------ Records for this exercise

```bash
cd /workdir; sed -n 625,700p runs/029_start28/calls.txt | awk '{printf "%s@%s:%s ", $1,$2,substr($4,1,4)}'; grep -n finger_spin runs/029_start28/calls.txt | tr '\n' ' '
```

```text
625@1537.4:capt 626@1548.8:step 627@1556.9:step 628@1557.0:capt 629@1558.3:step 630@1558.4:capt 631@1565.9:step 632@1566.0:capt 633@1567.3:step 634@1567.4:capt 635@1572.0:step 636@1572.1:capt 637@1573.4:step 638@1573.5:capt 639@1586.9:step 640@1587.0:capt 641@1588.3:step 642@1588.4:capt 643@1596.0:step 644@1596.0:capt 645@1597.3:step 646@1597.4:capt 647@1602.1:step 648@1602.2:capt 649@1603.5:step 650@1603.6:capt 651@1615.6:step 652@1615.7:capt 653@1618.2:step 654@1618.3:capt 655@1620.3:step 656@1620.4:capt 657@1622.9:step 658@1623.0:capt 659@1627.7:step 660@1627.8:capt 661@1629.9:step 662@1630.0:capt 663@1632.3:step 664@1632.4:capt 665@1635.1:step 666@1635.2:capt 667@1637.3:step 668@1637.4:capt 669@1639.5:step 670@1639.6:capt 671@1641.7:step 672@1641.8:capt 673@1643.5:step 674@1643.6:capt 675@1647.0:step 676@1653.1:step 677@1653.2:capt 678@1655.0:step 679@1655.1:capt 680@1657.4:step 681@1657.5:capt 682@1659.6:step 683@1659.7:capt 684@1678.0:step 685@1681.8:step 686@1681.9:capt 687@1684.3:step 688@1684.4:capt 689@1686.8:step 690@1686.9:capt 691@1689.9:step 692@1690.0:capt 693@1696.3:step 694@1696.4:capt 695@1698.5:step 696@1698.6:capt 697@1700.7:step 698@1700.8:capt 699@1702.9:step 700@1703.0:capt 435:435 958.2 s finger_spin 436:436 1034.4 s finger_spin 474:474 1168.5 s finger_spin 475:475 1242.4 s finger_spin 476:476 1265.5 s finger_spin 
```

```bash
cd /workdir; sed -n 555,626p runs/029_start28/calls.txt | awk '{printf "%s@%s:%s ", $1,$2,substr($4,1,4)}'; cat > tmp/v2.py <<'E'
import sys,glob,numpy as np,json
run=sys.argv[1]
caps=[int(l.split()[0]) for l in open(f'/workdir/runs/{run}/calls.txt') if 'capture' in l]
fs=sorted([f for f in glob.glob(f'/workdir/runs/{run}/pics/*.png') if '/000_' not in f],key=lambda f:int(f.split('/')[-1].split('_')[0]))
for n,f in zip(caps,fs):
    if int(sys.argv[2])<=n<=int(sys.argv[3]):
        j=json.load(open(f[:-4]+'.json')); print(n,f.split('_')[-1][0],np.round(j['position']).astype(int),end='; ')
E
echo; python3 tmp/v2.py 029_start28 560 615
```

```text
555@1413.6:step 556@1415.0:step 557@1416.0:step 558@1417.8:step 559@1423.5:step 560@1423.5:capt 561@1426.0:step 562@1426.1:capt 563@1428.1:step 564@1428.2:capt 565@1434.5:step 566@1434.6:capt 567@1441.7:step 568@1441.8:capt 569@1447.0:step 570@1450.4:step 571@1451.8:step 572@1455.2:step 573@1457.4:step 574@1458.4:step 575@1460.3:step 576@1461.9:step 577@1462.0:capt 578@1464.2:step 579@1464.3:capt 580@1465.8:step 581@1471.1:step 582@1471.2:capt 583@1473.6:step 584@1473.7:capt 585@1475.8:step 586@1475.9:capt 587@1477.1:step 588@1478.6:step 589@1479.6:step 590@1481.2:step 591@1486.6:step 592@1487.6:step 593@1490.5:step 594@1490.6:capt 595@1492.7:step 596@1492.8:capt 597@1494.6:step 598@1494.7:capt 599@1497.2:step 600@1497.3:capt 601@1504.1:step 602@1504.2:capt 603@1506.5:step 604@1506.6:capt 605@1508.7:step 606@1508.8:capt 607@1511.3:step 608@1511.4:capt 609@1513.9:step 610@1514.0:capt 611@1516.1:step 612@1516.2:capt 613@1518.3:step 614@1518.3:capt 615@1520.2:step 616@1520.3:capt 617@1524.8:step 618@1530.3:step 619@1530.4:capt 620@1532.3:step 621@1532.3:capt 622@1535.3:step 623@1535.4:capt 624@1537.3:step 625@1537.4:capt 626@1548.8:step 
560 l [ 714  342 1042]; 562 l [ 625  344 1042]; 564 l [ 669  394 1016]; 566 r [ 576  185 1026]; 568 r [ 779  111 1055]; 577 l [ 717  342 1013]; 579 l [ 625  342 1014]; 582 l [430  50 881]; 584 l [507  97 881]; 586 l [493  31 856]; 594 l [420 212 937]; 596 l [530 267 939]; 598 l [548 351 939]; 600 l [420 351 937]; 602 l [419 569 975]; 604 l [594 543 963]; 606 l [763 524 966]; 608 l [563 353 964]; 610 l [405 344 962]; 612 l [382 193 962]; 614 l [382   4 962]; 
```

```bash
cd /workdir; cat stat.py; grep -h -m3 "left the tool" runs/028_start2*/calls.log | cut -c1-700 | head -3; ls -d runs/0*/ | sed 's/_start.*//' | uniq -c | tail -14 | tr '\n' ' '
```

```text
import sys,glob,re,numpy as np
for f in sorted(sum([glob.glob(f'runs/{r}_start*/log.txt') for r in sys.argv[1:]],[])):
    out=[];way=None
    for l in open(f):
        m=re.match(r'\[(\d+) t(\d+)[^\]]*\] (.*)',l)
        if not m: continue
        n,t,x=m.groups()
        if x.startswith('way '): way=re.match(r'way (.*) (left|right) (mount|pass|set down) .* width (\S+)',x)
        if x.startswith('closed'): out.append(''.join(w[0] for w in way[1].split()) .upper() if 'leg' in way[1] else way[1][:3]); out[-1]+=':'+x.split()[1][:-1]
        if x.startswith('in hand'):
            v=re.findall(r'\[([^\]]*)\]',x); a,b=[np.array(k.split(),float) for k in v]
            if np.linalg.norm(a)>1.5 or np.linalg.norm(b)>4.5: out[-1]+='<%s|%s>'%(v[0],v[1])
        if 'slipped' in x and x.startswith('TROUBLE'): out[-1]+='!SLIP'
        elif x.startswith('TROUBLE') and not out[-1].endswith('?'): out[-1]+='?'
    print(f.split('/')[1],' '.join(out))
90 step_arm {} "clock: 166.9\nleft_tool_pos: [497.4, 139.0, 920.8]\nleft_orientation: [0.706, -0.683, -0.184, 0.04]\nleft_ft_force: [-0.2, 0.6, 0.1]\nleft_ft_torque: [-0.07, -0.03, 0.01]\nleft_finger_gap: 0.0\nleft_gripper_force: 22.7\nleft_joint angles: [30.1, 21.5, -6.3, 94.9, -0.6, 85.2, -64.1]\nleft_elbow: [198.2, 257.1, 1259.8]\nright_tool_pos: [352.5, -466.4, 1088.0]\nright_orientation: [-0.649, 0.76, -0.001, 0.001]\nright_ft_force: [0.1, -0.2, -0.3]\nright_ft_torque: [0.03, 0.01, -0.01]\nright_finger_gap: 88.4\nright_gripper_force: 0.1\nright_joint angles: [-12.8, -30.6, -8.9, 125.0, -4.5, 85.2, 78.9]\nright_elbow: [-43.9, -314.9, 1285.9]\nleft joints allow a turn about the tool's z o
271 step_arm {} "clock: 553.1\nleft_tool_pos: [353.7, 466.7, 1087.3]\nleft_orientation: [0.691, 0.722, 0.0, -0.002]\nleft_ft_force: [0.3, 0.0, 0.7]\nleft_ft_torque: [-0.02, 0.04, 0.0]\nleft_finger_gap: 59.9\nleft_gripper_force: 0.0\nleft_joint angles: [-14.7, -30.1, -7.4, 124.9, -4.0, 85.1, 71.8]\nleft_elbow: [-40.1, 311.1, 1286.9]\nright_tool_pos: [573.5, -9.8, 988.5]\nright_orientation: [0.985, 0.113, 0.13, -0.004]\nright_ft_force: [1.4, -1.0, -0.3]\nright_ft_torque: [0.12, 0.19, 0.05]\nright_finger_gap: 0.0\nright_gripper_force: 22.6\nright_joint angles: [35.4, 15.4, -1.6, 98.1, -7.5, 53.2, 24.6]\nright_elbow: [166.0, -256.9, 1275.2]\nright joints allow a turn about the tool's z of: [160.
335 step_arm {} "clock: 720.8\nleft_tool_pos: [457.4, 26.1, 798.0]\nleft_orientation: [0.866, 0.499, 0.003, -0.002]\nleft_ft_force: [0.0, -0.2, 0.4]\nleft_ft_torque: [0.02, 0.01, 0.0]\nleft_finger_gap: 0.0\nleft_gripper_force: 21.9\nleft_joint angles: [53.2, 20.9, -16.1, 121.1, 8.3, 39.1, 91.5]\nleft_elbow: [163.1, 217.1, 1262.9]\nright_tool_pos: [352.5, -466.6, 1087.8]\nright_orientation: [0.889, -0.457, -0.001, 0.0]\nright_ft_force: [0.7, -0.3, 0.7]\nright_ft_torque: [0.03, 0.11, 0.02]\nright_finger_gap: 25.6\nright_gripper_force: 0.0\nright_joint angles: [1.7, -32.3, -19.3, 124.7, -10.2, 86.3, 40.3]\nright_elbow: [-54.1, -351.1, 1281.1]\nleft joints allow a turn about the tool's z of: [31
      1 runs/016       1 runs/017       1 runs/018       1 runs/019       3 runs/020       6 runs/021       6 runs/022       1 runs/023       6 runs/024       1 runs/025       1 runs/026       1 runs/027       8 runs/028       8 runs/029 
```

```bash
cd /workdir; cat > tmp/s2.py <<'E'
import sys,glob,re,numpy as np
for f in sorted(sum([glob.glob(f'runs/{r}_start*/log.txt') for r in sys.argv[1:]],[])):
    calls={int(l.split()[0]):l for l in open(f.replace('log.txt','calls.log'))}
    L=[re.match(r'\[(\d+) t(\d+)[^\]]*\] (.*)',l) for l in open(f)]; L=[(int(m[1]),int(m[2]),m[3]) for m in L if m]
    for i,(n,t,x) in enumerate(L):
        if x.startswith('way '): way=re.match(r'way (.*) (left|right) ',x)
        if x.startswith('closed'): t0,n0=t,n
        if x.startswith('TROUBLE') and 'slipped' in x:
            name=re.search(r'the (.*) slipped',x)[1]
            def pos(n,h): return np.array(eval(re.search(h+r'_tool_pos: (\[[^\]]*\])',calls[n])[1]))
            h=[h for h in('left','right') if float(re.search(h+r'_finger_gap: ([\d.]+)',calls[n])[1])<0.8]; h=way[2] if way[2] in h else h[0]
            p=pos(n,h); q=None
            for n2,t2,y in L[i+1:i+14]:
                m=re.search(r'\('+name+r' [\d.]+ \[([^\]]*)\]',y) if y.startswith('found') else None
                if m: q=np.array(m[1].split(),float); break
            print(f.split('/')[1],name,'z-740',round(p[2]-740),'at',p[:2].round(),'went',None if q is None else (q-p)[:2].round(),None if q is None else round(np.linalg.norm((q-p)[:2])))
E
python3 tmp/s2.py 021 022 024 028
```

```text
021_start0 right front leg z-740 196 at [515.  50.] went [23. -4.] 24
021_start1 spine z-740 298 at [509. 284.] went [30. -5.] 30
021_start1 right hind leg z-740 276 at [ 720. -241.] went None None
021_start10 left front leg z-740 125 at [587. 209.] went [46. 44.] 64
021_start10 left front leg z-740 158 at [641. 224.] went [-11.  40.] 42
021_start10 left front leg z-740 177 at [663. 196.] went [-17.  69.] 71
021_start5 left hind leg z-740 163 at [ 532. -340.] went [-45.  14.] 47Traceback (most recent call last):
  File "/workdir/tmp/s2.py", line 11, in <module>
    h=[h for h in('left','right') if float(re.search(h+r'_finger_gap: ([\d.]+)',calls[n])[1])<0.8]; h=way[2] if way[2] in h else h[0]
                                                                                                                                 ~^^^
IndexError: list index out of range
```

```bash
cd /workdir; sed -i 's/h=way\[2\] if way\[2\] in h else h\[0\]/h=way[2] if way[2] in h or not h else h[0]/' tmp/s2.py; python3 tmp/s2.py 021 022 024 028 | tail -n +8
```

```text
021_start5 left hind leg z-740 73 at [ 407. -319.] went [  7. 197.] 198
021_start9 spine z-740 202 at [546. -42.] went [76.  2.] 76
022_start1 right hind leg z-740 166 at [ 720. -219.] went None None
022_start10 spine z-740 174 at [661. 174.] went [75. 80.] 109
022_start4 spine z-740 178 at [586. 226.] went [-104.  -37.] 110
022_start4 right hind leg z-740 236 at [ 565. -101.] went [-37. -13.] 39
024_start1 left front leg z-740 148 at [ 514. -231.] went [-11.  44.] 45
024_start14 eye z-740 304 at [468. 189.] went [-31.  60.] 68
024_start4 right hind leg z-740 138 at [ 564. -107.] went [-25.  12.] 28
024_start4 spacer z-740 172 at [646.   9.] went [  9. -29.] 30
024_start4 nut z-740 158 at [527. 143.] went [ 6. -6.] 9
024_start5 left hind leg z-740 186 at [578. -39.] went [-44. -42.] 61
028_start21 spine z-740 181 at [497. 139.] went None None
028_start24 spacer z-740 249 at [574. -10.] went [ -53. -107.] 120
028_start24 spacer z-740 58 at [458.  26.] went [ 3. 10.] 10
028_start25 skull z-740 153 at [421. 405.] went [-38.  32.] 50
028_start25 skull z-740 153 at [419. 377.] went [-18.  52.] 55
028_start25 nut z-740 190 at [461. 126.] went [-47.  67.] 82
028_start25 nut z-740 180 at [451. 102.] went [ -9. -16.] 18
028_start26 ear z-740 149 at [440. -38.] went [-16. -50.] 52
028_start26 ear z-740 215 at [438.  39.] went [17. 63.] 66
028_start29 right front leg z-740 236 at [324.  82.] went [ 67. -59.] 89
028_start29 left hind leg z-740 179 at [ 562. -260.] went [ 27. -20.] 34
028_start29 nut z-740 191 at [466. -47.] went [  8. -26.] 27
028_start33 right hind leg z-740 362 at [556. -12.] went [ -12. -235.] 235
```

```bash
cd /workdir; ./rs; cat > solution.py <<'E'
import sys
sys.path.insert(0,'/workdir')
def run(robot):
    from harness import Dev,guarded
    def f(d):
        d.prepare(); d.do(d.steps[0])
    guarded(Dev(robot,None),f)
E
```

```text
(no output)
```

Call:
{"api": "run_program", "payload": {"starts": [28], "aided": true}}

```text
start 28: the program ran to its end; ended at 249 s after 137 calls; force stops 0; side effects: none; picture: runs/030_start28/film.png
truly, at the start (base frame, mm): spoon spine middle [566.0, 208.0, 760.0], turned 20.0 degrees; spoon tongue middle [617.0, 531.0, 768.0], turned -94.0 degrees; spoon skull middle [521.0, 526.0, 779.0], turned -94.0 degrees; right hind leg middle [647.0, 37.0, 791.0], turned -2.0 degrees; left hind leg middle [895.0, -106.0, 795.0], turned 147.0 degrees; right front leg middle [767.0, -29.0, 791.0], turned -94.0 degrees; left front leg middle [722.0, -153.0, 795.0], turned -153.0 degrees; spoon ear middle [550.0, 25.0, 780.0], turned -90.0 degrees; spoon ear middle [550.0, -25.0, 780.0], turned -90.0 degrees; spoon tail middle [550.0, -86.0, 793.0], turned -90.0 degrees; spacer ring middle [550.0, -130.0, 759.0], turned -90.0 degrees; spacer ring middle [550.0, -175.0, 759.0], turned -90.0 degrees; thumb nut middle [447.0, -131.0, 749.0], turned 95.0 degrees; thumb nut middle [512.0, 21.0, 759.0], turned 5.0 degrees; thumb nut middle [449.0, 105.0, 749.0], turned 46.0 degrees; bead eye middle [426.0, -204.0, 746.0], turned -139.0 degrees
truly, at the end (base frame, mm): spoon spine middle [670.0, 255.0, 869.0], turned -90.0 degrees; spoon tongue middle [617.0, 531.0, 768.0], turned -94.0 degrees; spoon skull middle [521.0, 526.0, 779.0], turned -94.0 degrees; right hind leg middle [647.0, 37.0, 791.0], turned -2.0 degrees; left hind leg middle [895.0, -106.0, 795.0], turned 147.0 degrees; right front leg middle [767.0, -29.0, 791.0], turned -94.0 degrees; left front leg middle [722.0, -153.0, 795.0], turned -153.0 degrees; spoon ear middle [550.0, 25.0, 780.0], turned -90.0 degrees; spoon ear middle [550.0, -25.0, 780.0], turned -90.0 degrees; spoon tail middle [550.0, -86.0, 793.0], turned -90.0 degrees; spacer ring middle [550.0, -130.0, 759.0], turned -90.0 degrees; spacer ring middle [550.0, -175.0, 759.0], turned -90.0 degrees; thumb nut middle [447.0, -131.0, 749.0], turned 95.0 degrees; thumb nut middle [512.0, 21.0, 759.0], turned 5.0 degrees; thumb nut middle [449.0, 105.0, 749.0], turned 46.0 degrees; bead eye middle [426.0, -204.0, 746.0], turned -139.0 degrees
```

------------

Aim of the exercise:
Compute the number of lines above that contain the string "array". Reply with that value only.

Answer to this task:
3